There's more: GM promised three years ago that by 2010 it would have a hydrogen fuel-cell propulsion system, fully validated for production, that would compete head-to-head with the internal combustion engine in overall performance and durability. By all indications, that fuel cell — a development of the Sequel's powertrain — will be installed in a redesigned Equinox body scheduled to makes its debut in 2009.

The Sequel is the latest milestone in GM's fuel-cell-development program, which has shown steady progress and has the support of the company's top managers, including the chairman, Rick Wagoner, despite GM's financial challenges.

Though large-scale production of fuel-cell cars faces many hurdles — high costs and the ready availability of hydrogen, to name just two — their environmental friendliness makes them attractive. Combining hydrogen and oxygen to generate electricity, fuel cells are typically made up of many small units, clustered in stacks. The car emits only trace amounts of water vapor.

The Sequel, originally shown by GM at the 2005 Detroit auto show, also compares favourably with conventional vehicles in another crucial attribute — it can travel 300 miles between refueling stops, GM says.

A 480-kilometre operating range is the current benchmark for hydrogen-fueled vehicles, because it is the minimum distance customers expect from a tank of gasoline in their current cars, explained Burns.

Range is likely to be of great interest among the test-fleet drivers. Sequel trades its 480-kilometre envelope for a curb weight of 2,100 kilograms — portly indeed for a rather small 5-metre-long sport wagon that seats four.
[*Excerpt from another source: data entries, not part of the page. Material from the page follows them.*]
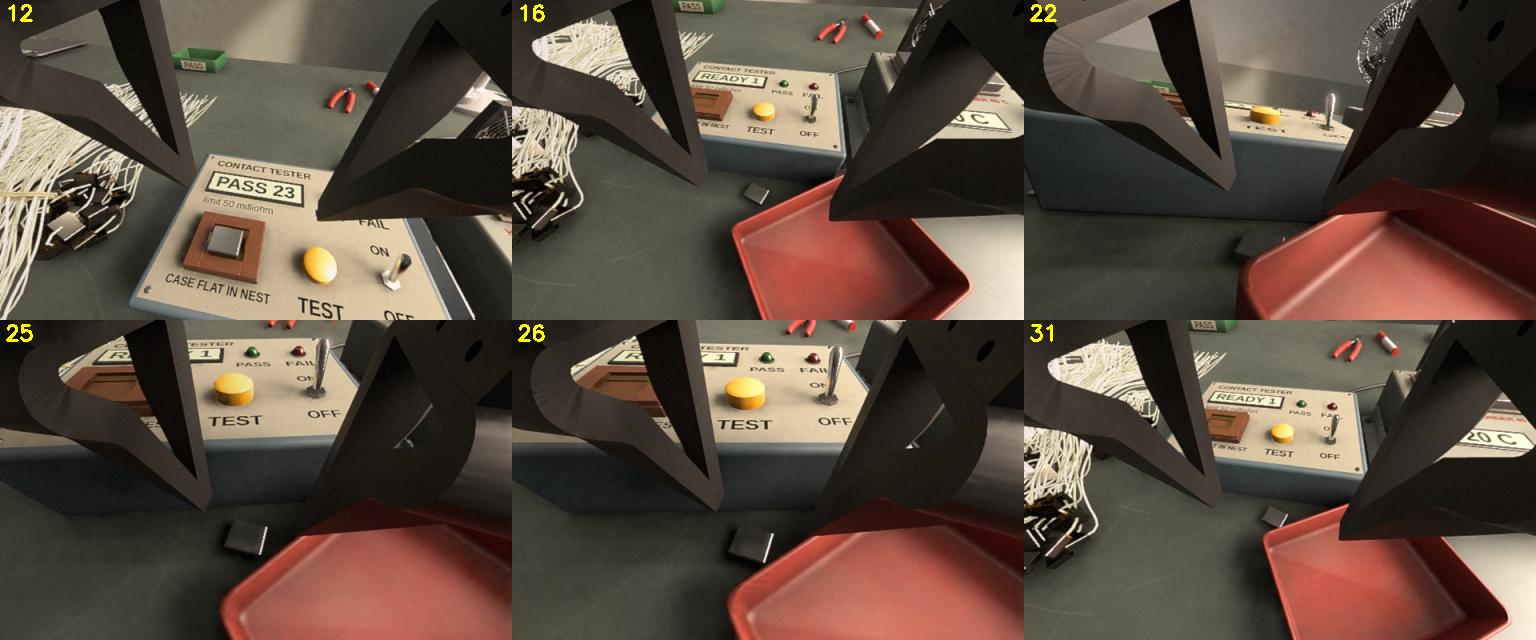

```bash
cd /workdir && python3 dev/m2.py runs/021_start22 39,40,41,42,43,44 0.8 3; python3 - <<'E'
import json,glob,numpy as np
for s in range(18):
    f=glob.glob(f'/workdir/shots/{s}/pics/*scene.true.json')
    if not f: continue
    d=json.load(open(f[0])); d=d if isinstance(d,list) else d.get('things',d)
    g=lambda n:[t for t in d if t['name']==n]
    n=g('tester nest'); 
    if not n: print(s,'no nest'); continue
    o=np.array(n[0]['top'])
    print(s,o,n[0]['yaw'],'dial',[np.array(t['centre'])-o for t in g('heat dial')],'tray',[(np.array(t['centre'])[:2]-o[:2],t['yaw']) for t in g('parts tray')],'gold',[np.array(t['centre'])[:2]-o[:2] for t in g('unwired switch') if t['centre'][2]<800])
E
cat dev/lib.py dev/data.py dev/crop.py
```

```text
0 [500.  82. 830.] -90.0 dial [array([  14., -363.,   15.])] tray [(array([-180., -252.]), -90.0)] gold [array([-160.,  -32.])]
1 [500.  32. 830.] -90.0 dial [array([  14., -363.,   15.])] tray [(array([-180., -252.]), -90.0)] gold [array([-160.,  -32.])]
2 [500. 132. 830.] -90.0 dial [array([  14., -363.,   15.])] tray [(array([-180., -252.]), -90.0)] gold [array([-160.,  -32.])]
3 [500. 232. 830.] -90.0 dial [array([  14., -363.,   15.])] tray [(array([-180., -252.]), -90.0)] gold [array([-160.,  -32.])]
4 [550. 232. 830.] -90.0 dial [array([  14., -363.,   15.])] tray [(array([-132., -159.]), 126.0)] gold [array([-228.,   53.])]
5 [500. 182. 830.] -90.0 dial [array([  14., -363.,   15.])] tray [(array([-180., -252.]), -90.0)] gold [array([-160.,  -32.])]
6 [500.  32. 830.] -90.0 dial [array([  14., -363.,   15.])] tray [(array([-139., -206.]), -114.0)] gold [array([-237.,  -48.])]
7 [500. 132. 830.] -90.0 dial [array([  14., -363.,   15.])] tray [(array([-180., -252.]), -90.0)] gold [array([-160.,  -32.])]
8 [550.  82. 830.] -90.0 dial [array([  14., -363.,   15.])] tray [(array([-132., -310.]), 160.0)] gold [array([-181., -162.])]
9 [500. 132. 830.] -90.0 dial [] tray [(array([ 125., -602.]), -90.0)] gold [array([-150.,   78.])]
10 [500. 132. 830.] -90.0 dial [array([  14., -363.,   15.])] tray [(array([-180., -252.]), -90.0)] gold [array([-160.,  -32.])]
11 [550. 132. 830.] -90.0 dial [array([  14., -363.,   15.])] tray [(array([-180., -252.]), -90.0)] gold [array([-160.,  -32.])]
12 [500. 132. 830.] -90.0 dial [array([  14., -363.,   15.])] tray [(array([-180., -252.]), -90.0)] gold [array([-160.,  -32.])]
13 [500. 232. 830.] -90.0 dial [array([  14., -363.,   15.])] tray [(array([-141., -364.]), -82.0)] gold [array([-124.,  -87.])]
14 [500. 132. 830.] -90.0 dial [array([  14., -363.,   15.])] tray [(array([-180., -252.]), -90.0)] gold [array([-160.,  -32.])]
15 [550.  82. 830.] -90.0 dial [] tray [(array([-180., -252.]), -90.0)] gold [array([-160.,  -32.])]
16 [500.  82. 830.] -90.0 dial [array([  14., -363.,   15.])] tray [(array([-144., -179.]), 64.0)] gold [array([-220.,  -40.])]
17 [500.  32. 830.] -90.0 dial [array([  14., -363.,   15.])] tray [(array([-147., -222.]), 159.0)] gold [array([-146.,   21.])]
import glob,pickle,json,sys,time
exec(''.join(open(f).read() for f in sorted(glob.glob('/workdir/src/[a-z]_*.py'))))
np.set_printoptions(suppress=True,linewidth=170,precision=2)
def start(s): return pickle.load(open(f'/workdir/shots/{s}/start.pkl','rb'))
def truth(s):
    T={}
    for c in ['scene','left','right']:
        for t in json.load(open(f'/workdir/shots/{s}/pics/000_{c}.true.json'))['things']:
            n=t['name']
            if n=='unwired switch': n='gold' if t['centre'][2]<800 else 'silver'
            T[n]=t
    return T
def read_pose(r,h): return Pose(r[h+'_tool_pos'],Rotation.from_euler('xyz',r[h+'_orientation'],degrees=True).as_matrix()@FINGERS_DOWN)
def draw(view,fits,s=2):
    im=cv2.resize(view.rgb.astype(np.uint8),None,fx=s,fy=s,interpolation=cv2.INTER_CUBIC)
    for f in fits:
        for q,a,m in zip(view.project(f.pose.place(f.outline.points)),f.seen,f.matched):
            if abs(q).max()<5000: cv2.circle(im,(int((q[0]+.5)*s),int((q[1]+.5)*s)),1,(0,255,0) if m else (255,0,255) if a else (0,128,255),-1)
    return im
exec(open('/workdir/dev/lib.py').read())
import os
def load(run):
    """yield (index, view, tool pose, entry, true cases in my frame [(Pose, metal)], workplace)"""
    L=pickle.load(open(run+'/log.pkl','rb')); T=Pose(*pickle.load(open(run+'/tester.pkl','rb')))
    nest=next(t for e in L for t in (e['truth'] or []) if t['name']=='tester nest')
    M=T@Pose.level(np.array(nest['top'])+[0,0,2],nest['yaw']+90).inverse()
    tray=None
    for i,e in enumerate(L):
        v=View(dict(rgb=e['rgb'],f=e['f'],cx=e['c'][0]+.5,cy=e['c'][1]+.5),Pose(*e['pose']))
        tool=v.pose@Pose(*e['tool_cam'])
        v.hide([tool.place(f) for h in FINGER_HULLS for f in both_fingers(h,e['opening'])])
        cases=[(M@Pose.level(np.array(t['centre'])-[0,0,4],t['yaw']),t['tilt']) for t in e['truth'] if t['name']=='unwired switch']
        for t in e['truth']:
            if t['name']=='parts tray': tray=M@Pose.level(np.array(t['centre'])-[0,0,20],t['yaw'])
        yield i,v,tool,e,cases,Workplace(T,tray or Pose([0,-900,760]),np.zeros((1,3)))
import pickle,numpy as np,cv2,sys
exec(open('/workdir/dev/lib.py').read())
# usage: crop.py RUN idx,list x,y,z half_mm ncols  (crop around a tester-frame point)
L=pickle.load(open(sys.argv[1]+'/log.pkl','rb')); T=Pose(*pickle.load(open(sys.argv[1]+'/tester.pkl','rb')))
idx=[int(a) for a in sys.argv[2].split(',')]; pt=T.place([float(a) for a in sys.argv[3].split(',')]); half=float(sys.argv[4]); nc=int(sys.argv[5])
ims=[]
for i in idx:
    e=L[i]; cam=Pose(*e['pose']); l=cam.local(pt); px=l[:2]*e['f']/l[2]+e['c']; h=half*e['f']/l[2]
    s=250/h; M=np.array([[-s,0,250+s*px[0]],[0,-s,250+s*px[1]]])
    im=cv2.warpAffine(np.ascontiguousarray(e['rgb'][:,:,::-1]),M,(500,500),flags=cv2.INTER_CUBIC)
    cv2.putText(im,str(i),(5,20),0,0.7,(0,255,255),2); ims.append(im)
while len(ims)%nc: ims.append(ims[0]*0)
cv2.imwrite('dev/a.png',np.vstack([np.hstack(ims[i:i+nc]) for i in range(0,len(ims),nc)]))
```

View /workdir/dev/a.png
And that's despite its weight-saving aluminum body shell and carbon-fibre front fenders.

The primary culprits in the car's extra mass are three large cylindrical tanks, made of a tough carbon fibre composite and nestled underneath the specially designed centre tunnel of the aluminum chassis (where the driveshaft would reside in a rear-wheel-drive vehicle).

Adding pounds is the rectangular pack of lithium-ion batteries under the rear seat area, a backup steering column (in case the steer-by-wire system fails) and those wheel-hub motors.

"To meet our range target, we needed to carry eight kilograms of hydrogen, which has the energy equivalent of 16 gallons of gasoline in a conventional vehicle," Shabana said. One kilogram of hydrogen is roughly equal to one gallon of gasoline in terms of energy content, GM says. Fuel cells, which work without combustion, derive about twice as much work from each unit of fuel.

Since hydrogen takes up a lot of space as a gas, it must be stored under high pressure in a car. On the 480-kilometre Sequel, that required large tanks that hold hydrogen at 10,000 pounds per square inch. They are arrayed along the centre line of the vehicle as a consideration toward meeting federal crash standards; GM has demonstrated the car's compliance by computer simulation.

Sequel's travel range, which GM promises to prove publicly early next year, is considered somewhat of a breakthrough, said Burns, whose team of engineers and scientists in the United States and Germany is working to put hydrogen fuel-cell vehicles into the transportation mainstream.

But notions that the technology has the potential to reduce transportation's dependency on petroleum fuels are rife with caveats. How will hydrogen fuel be produced? What energy is consumed in the process of producing hydrogen? How will the fuel be distributed?

Burns suggested that one solution might be nuclear reactors, situated on high-security U.S. military bases and dedicated to making the electricity needed to produce hydrogen.